The original plan was to playtest Ben Robbin’s
Kingdom, but
as one of the players wasn’t jazzed with my synopsis of the game
(too bad, since I’m extremely excited about it!) we went for Plan B: we set down to playtest my own
I reietti di Eden — the first ever playtest for the severe rule changes I’ve been cooking up since version 0.2 crashed like a train-wreck. What actually happened over two pretty intense afternoons could better be termed a “playstorming”: new rules were made up on the fly to patch holes, and the whole thing barely held together, though the players unanimously reported having had fun. It’s crystal clear that some balancing still needs to be done before a playtest draft can be let out in the wild, but that’s the least of the discoveries made, and was almost expected. More critically, I have to give up on the idea that this can be a quick, convention-friendly one-shot game: it took us some 10 hours of play before we triggered the endgame, and most startling is that
I liked it that way, since the rhythm of play was feeling perfectly right or at times even too fast; while I
could theoretically re-design everything from the ground up, that would necessarily involve cutting away large chunks of play I actually have fun with. Better to quit my insistence on a one-shot game, then, and focus on the emergent strengths of the design, even if doing so will mean far less opportunities for playtests and, consequently, a slower development. Also, game setup methods (or lack thereof) came under some heavy fire, with “blank page syndrome” denounced as a universal issue: this proved fortunate, as it immediately generated ideas for a more structured setup phase, which I’m going to test out as soon as possible.

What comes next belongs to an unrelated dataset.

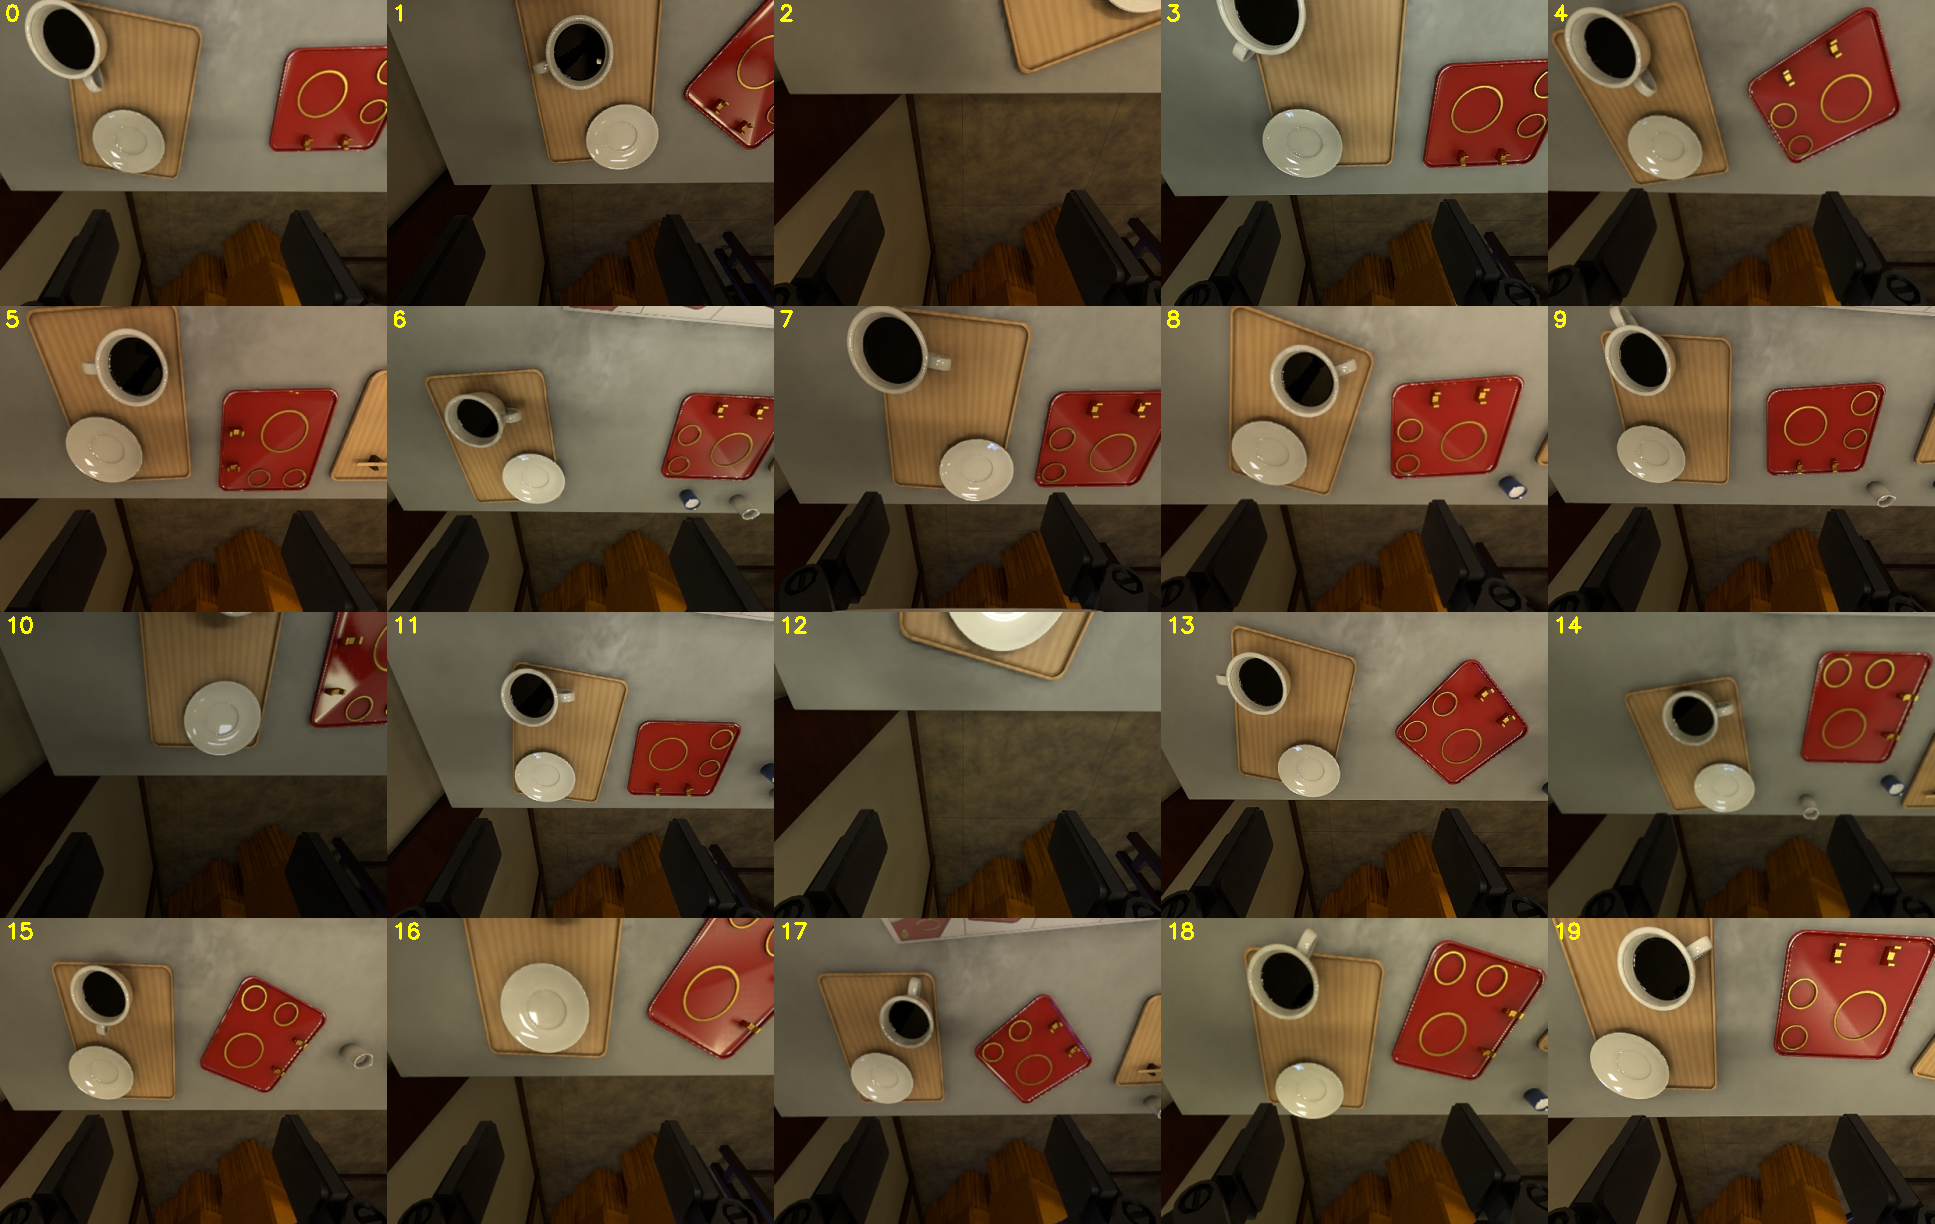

Besides, do you remember how
I was supposed to translate the Italian finalists of the Game Chef? Well, while the feeling of being a “staff member” to the contest was great for me (and helped me cope with the disappointment for not being able to participate, the actual contest period overlapping almost exactly with my journey to Helsinki), I had no idea about the deadlines. Deadlines which actually came up when I was either off-line or
presumed to be off-line (whether rightfully or not) by Giulia and Mario — the result being that it was Giulia, and not me, who did the job. To be fair, I suspect her to-English translations are vastly better than I could hope to achieve (I know she’s way more experienced than me there).